Details of the rapprochement were vague, however, as the two sides agreed in principle only to form working groups that will begin meeting within the month to examine points of contention and try to resolve them.

After talks in Ankara, US Secretary of State Rex Tillerson and Turkish Foreign Minister Mevlüt Çavuşoğlu announced the creation of new “mechanisms” to improve the relationship, starting with the question of American support for the Syrian Kurdish People’s Protection Units (YPG) in northern Syria.

Those talks followed a meeting of Turkish President Recep Tayyip Erdoğan, Çavuşoğlu and Tillerson late Thursday at which a broad range of disagreements were covered. The Turkish foreign minister reportedly acted as interpreter during the meeting at which no US interpreters or policy aides were present, in a break from established protocol that some consider “foolhardy.”

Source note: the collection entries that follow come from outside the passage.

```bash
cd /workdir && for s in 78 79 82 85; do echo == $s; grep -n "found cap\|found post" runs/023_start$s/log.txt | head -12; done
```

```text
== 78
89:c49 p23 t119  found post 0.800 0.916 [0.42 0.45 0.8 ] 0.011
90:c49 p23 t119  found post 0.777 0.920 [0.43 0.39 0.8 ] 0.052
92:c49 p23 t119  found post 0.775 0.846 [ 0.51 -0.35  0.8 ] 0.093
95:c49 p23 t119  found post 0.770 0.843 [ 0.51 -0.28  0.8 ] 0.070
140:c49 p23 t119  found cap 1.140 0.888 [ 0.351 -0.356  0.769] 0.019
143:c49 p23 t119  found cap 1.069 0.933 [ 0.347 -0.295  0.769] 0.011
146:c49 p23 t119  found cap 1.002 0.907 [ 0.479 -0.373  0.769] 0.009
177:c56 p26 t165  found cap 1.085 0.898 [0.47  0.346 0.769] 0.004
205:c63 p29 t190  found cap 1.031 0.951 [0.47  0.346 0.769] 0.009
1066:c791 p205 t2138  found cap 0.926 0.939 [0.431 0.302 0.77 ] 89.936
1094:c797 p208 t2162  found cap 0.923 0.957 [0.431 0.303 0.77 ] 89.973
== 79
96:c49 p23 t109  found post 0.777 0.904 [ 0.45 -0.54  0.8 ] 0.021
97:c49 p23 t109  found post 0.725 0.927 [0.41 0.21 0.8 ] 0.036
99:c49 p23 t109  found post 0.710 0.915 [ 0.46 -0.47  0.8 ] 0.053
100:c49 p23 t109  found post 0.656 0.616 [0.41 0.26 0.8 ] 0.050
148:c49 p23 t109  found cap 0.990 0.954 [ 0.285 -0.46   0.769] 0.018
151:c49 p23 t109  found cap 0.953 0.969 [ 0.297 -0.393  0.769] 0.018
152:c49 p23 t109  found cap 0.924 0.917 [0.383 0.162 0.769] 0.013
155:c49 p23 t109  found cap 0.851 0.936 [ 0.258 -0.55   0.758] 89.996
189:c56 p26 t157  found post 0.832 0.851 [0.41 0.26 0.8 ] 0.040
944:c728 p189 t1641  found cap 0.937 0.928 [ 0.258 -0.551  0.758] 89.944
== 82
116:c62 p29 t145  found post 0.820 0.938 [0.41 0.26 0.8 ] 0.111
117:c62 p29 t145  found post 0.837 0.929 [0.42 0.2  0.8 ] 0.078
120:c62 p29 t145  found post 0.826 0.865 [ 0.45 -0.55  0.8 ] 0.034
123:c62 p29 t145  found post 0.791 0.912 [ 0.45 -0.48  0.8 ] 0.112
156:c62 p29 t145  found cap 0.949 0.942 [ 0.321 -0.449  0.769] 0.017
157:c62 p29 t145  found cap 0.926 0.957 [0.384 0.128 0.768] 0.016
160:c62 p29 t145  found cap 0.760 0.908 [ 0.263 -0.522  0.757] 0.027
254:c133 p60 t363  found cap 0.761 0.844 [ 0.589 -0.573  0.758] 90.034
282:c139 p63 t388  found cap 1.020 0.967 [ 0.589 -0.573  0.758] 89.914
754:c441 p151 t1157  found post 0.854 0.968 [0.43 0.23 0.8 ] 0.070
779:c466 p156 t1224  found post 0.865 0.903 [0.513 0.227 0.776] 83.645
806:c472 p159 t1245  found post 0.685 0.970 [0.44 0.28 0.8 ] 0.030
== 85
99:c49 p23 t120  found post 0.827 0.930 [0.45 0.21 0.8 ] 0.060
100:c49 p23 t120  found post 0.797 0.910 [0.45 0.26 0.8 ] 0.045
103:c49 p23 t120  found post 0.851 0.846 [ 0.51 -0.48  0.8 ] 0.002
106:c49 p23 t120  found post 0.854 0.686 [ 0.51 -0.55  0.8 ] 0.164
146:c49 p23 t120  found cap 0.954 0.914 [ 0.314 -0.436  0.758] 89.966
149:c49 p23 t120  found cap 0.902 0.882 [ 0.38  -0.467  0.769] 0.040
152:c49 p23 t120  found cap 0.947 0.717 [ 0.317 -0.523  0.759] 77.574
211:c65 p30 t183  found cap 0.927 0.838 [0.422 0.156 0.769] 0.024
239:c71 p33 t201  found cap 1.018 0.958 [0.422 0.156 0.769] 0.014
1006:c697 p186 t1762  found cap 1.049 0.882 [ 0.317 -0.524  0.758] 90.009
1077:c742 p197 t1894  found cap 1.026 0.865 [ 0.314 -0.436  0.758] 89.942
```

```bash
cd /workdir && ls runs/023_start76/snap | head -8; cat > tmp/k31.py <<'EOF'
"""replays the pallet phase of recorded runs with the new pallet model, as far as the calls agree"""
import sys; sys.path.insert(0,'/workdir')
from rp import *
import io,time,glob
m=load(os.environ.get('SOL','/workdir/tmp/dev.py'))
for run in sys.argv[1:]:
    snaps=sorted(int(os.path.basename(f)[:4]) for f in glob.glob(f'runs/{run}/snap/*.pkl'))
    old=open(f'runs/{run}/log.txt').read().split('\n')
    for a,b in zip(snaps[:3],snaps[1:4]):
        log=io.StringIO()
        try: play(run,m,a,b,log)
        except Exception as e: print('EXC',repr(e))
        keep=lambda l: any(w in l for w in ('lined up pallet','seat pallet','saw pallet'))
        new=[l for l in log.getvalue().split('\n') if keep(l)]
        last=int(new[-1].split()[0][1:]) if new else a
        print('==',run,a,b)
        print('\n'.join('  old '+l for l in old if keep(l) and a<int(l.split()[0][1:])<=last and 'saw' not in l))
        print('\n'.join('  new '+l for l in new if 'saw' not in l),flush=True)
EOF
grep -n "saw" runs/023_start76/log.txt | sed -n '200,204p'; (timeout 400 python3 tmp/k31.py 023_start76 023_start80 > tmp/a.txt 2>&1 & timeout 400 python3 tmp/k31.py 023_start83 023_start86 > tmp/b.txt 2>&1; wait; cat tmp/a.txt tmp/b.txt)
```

In addition to Syria, issues included Ankara’s complaints against US-based Turkish cleric Fethullah Gülen, who Erdoğan accuses of orchestrating a failed coup in 2016, US concerns about the state of Turkey’s democracy and opposition to Turkey’s planned purchase of a Russian air defense system.

“We brought forward proposals on how we can address all of the critical issues that are standing between our countries,” Tillerson said during a joint news conference with Çavuşoğlu. He said joint working groups would take up specific issues including troop deployments to address Turkish border security concerns before the middle of March.

Turkey is angry over Washington’s support for the YPG — the top US ally in the fight against the Islamic State in Iraq and the Levant (ISIL) – considering it the Syrian extension of the terrorist Kurdistan Workers’ Party (PKK), which has waged a decades-long battle against Turkish security forces in the country’s Southeast.

Ties had also been damaged by the trial and conviction in New York Federal court of Turkish banker Mehmet Hakan Atilla, accused of helping Iran evade sanctions.

Washington is angered by the detention of journalists and opposition figures, American citizens and Turkish employees of US diplomatic missions in Turkey on alleged terror charges.

“We find ourselves at a bit of a crisis point in the relationship,” Tillerson said. But he also stressed the longstanding nature of the relationship. “Ours is not an alliance of convenience,” he said. “It is a time-tested alliance built on mutual respect. We’re going to work together moving forward.”

“Our relations were at a critical turning point,” Çavuşoğlu said. “We were either going to correct this or it was going to take a turn for the worse.”

Tillerson’s visit came as anti-US rhetoric from Turkish officials, including Erdoğan and Çavuşoğlu, had increased in recent days, with the president earlier this week suggesting that the Americans might be deserving of an “Ottoman slap,” a reference to the Ottoman Empire’s one-time might.

Such rhetoric was absent on Friday, and US officials expressed hope that it would not resurface in the days after Tillerson’s visit, which followed a similar trip earlier in the week by National Security Adviser H.R. McMaster.

Tillerson said the first working group would deal with the issue of the town of Manbij, held by the US-backed Syrian Kurdish militia and where the United States has a military presence.

A joint statement on the Turkey-US strategic partnership was released on Friday in which the two countries reaffirmed “their mutual and unequivocal commitment to each other’s security and defense.”